Investment Strategy Brief:
Inflation's Inside Story

October 16, 2023

Below is a transcript of this week’s video.

Hi, this is Jason Pride, Chief of Investment Strategy & Research at Glenmede.

The September Consumer Price Index (CPI) report was far from alarming on the surface, but provided some hints that Fed’s inflation battle may not be finished. Headline CPI was a touch hotter than consensus at 0.4% month-over-month and core CPI was in line with projections at 0.3% month-over-month. Year-over-year inflation in both cases is now near or below 4%, quite a difference from the 2022 highs.
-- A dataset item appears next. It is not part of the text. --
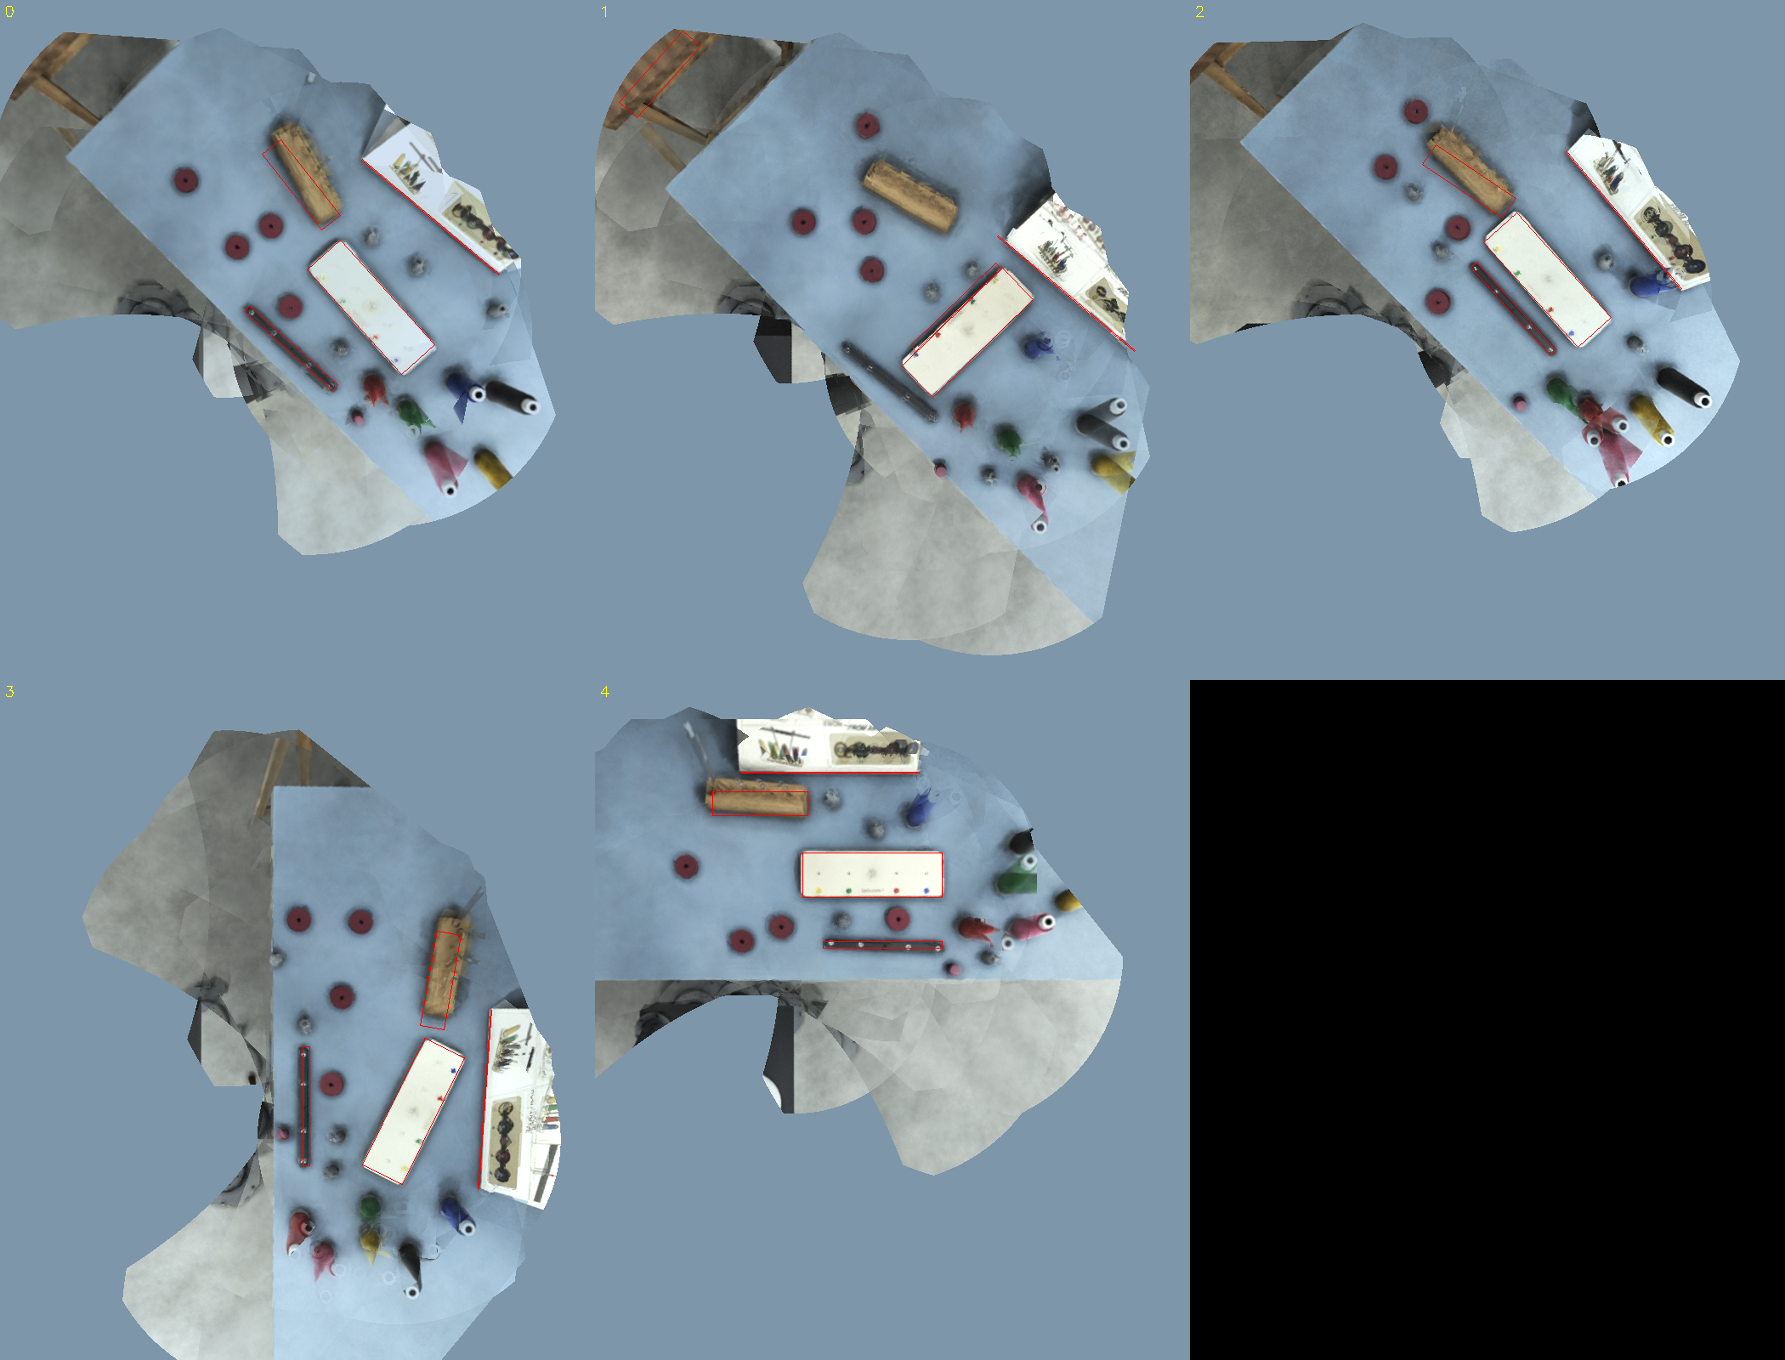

We find that our preferred way to look at inflation is to look at the 3-month change in CPI – it helps remove some of the noise from the 1-month data but also removes some of the base effects that are inherent with annual growth numbers. As it stands now, there has already been a significant moderation in core CPI, shown on the left, which has essentially been near 3% annualized for the last three months. But interestingly, as can be seen on the right, the components appear to be disagreeing a bit with the headline. CPI associated with food & energy is off-the-chart - up over 16%. And even though other good prices are down for the month, providing some disinflation, prices associated with rental costs and core services are running pretty strong.

Headline CPI ran hotter due to still-rising energy prices, which remain a wildcard given their ties to geopolitical conflict. The recent events in Israel have already triggered a 4.5% surge in brent crude prices, reflecting fears over instability near key global energy resources. Any meaningful escalation to drive energy prices up further.

Meanwhile, core services excluding shelter, one of the Fed’s preferred gauges of embedded inflation trends, notched its third consecutive quarter of acceleration, printing at 0.6% month-over-month.

While inflation has moderated considerably from its summer 2022 highs, a complete return to the Fed’s 2% target is proving to be somewhat elusive. According to the Michigan Consumer Survey, consumer expectations for inflation over the next year seem to agree with this trend, painting a pretty good picture for the Fed. But with ongoing pressures on both the non-core inflation through energy prices and core inflation through still-rising services prices, there is little indication that inflation is imminently on a sustainable path toward the Fed’s 2% target for the current 4% run-rate. As if in accordance with this, consumer expectations for inflation over the next 5 years appear a little more stubborn than the shorter-term expectations.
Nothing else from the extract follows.